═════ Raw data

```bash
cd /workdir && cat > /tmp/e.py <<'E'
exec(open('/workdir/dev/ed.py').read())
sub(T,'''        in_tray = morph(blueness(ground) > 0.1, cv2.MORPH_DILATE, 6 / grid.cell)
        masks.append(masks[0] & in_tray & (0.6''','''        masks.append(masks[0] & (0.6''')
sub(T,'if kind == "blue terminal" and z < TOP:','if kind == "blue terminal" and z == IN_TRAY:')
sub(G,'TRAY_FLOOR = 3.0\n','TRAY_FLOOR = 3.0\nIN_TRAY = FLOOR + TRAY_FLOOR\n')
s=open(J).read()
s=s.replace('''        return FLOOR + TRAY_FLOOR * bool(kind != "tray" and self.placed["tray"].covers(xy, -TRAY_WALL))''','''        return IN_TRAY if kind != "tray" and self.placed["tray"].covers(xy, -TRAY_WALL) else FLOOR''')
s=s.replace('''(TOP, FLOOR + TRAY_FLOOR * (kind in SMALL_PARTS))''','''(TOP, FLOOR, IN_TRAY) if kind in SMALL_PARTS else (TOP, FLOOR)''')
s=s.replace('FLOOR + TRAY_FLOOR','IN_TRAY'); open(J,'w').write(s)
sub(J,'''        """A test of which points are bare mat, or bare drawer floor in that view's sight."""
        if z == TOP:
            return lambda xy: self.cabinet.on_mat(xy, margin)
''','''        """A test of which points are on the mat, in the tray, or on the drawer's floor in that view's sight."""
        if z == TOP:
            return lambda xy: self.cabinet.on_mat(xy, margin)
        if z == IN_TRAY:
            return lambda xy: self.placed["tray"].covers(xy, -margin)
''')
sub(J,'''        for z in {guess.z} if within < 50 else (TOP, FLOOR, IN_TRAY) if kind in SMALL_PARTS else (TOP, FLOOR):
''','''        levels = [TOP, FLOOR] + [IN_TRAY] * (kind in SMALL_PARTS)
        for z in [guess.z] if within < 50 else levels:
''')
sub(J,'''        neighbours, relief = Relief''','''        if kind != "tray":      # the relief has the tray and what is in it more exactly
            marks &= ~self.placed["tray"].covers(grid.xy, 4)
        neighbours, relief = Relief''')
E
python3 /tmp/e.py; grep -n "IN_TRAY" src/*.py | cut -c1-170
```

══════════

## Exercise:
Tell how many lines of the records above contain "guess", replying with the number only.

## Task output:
2